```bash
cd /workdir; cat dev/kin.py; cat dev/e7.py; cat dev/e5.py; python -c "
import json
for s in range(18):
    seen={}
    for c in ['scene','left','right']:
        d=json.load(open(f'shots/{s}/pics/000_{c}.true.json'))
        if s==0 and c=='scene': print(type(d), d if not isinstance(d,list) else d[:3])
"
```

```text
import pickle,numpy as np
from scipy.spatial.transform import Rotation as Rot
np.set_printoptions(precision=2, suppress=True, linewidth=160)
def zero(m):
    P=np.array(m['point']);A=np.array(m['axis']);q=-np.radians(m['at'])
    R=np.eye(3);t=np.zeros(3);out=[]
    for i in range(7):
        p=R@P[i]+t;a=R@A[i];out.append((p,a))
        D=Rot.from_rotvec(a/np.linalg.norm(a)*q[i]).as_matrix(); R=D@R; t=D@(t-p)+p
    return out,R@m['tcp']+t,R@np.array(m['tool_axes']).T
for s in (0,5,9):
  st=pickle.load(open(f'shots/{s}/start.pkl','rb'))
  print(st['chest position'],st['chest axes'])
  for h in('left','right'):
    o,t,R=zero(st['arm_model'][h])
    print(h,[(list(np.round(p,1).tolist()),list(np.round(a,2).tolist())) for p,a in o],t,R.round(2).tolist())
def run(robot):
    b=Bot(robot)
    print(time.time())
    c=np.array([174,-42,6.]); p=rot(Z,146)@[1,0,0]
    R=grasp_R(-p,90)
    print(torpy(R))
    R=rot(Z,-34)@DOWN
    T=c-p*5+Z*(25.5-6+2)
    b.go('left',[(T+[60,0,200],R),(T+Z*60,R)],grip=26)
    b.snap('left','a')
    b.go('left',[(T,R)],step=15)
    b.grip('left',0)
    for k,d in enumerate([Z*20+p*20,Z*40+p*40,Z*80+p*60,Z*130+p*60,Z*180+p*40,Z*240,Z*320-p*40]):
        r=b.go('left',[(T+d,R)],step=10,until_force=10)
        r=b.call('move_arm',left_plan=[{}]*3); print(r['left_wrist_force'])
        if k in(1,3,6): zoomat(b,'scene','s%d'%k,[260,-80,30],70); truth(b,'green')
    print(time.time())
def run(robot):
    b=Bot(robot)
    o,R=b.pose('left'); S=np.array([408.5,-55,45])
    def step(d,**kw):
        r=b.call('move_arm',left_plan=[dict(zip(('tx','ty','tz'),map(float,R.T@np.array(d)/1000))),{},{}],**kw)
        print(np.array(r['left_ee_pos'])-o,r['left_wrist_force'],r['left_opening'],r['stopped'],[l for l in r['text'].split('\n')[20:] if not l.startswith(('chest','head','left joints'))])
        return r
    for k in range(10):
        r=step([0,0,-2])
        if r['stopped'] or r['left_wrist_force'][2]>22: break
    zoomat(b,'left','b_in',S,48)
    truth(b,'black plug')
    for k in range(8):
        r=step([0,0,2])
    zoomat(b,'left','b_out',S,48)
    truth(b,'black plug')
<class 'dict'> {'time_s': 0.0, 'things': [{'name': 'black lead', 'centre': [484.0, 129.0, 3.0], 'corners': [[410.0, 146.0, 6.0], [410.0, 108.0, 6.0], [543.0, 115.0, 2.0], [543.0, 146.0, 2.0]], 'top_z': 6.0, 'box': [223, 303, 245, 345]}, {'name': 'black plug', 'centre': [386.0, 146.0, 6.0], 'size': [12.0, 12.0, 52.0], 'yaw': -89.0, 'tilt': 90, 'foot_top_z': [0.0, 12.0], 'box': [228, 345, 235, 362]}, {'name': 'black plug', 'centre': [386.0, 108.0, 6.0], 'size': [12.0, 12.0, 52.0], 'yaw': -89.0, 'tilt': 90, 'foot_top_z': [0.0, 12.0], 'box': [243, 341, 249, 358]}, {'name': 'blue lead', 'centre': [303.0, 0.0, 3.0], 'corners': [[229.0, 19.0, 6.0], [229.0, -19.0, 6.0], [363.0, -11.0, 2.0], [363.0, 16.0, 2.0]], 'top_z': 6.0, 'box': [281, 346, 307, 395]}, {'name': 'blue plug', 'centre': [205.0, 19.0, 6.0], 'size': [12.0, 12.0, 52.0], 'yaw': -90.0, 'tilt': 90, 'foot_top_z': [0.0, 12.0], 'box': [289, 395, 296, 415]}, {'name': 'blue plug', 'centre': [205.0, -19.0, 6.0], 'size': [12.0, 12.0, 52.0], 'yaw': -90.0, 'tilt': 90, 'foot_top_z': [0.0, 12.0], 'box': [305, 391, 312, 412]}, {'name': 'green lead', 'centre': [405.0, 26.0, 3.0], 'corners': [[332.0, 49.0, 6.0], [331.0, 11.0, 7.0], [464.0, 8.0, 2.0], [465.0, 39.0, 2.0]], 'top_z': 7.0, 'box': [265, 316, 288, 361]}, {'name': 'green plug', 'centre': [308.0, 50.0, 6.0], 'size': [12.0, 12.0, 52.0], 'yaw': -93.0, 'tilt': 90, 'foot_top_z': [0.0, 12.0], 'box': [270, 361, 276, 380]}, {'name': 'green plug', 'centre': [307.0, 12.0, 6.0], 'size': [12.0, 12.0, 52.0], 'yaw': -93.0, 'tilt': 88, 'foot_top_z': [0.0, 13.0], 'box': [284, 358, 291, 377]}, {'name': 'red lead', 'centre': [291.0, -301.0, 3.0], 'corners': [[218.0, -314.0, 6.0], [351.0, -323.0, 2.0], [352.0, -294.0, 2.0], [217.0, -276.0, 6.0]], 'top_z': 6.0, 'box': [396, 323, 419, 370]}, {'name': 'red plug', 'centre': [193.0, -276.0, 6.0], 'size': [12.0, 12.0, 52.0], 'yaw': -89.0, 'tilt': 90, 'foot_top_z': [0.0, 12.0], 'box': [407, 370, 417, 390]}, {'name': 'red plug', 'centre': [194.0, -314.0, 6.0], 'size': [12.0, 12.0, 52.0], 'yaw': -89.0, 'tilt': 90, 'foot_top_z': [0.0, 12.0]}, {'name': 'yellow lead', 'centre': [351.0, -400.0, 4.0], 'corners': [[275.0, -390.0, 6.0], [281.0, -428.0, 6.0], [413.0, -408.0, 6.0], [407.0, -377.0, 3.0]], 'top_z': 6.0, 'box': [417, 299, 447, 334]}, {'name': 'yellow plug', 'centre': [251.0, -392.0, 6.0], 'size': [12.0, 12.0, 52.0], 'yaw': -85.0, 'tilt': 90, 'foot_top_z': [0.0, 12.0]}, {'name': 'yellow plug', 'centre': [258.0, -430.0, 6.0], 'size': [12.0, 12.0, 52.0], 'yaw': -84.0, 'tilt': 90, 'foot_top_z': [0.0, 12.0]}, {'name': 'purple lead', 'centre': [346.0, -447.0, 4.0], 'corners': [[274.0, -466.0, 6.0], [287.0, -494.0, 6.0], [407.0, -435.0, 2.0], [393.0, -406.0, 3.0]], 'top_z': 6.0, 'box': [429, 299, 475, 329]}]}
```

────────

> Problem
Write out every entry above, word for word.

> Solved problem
```bash
cd /workdir; cat dev/kin.py; cat dev/e7.py; cat dev/e5.py; python -c "
import json
for s in range(18):
    seen={}
    for c in ['scene','left','right']:
        d=json.load(open(f'shots/{s}/pics/000_{c}.true.json'))
        if s==0 and c=='scene': print(type(d), d if not isinstance(d,list) else d[:3])
"
```

```text
import pickle,numpy as np
from scipy.spatial.transform import Rotation as Rot
np.set_printoptions(precision=2, suppress=True, linewidth=160)
def zero(m):
    P=np.array(m['point']);A=np.array(m['axis']);q=-np.radians(m['at'])
    R=np.eye(3);t=np.zeros(3);out=[]
    for i in range(7):
        p=R@P[i]+t;a=R@A[i];out.append((p,a))
        D=Rot.from_rotvec(a/np.linalg.norm(a)*q[i]).as_matrix(); R=D@R; t=D@(t-p)+p
    return out,R@m['tcp']+t,R@np.array(m['tool_axes']).T
for s in (0,5,9):
  st=pickle.load(open(f'shots/{s}/start.pkl','rb'))
  print(st['chest position'],st['chest axes'])
  for h in('left','right'):
    o,t,R=zero(st['arm_model'][h])
    print(h,[(list(np.round(p,1).tolist()),list(np.round(a,2).tolist())) for p,a in o],t,R.round(2).tolist())
def run(robot):
    b=Bot(robot)
    print(time.time())
    c=np.array([174,-42,6.]); p=rot(Z,146)@[1,0,0]
    R=grasp_R(-p,90)
    print(torpy(R))
    R=rot(Z,-34)@DOWN
    T=c-p*5+Z*(25.5-6+2)
    b.go('left',[(T+[60,0,200],R),(T+Z*60,R)],grip=26)
    b.snap('left','a')
    b.go('left',[(T,R)],step=15)
    b.grip('left',0)
    for k,d in enumerate([Z*20+p*20,Z*40+p*40,Z*80+p*60,Z*130+p*60,Z*180+p*40,Z*240,Z*320-p*40]):
        r=b.go('left',[(T+d,R)],step=10,until_force=10)
        r=b.call('move_arm',left_plan=[{}]*3); print(r['left_wrist_force'])
        if k in(1,3,6): zoomat(b,'scene','s%d'%k,[260,-80,30],70); truth(b,'green')
    print(time.time())
def run(robot):
    b=Bot(robot)
    o,R=b.pose('left'); S=np.array([408.5,-55,45])
    def step(d,**kw):
        r=b.call('move_arm',left_plan=[dict(zip(('tx','ty','tz'),map(float,R.T@np.array(d)/1000))),{},{}],**kw)
        print(np.array(r['left_ee_pos'])-o,r['left_wrist_force'],r['left_opening'],r['stopped'],[l for l in r['text'].split('\n')[20:] if not l.startswith(('chest','head','left joints'))])
        return r
    for k in range(10):
        r=step([0,0,-2])
        if r['stopped'] or r['left_wrist_force'][2]>22: break
    zoomat(b,'left','b_in',S,48)
    truth(b,'black plug')
    for k in range(8):
        r=step([0,0,2])
    zoomat(b,'left','b_out',S,48)
    truth(b,'black plug')
<class 'dict'> {'time_s': 0.0, 'things': [{'name': 'black lead', 'centre': [484.0, 129.0, 3.0], 'corners': [[410.0, 146.0, 6.0], [410.0, 108.0, 6.0], [543.0, 115.0, 2.0], [543.0, 146.0, 2.0]], 'top_z': 6.0, 'box': [223, 303, 245, 345]}, {'name': 'black plug', 'centre': [386.0, 146.0, 6.0], 'size': [12.0, 12.0, 52.0], 'yaw': -89.0, 'tilt': 90, 'foot_top_z': [0.0, 12.0], 'box': [228, 345, 235, 362]}, {'name': 'black plug', 'centre': [386.0, 108.0, 6.0], 'size': [12.0, 12.0, 52.0], 'yaw': -89.0, 'tilt': 90, 'foot_top_z': [0.0, 12.0], 'box': [243, 341, 249, 358]}, {'name': 'blue lead', 'centre': [303.0, 0.0, 3.0], 'corners': [[229.0, 19.0, 6.0], [229.0, -19.0, 6.0], [363.0, -11.0, 2.0], [363.0, 16.0, 2.0]], 'top_z': 6.0, 'box': [281, 346, 307, 395]}, {'name': 'blue plug', 'centre': [205.0, 19.0, 6.0], 'size': [12.0, 12.0, 52.0], 'yaw': -90.0, 'tilt': 90, 'foot_top_z': [0.0, 12.0], 'box': [289, 395, 296, 415]}, {'name': 'blue plug', 'centre': [205.0, -19.0, 6.0], 'size': [12.0, 12.0, 52.0], 'yaw': -90.0, 'tilt': 90, 'foot_top_z': [0.0, 12.0], 'box': [305, 391, 312, 412]}, {'name': 'green lead', 'centre': [405.0, 26.0, 3.0], 'corners': [[332.0, 49.0, 6.0], [331.0, 11.0, 7.0], [464.0, 8.0, 2.0], [465.0, 39.0, 2.0]], 'top_z': 7.0, 'box': [265, 316, 288, 361]}, {'name': 'green plug', 'centre': [308.0, 50.0, 6.0], 'size': [12.0, 12.0, 52.0], 'yaw': -93.0, 'tilt': 90, 'foot_top_z': [0.0, 12.0], 'box': [270, 361, 276, 380]}, {'name': 'green plug', 'centre': [307.0, 12.0, 6.0], 'size': [12.0, 12.0, 52.0], 'yaw': -93.0, 'tilt': 88, 'foot_top_z': [0.0, 13.0], 'box': [284, 358, 291, 377]}, {'name': 'red lead', 'centre': [291.0, -301.0, 3.0], 'corners': [[218.0, -314.0, 6.0], [351.0, -323.0, 2.0], [352.0, -294.0, 2.0], [217.0, -276.0, 6.0]], 'top_z': 6.0, 'box': [396, 323, 419, 370]}, {'name': 'red plug', 'centre': [193.0, -276.0, 6.0], 'size': [12.0, 12.0, 52.0], 'yaw': -89.0, 'tilt': 90, 'foot_top_z': [0.0, 12.0], 'box': [407, 370, 417, 390]}, {'name': 'red plug', 'centre': [194.0, -314.0, 6.0], 'size': [12.0, 12.0, 52.0], 'yaw': -89.0, 'tilt': 90, 'foot_top_z': [0.0, 12.0]}, {'name': 'yellow lead', 'centre': [351.0, -400.0, 4.0], 'corners': [[275.0, -390.0, 6.0], [281.0, -428.0, 6.0], [413.0, -408.0, 6.0], [407.0, -377.0, 3.0]], 'top_z': 6.0, 'box': [417, 299, 447, 334]}, {'name': 'yellow plug', 'centre': [251.0, -392.0, 6.0], 'size': [12.0, 12.0, 52.0], 'yaw': -85.0, 'tilt': 90, 'foot_top_z': [0.0, 12.0]}, {'name': 'yellow plug', 'centre': [258.0, -430.0, 6.0], 'size': [12.0, 12.0, 52.0], 'yaw': -84.0, 'tilt': 90, 'foot_top_z': [0.0, 12.0]}, {'name': 'purple lead', 'centre': [346.0, -447.0, 4.0], 'corners': [[274.0, -466.0, 6.0], [287.0, -494.0, 6.0], [407.0, -435.0, 2.0], [393.0, -406.0, 3.0]], 'top_z': 6.0, 'box': [429, 299, 475, 329]}]}
```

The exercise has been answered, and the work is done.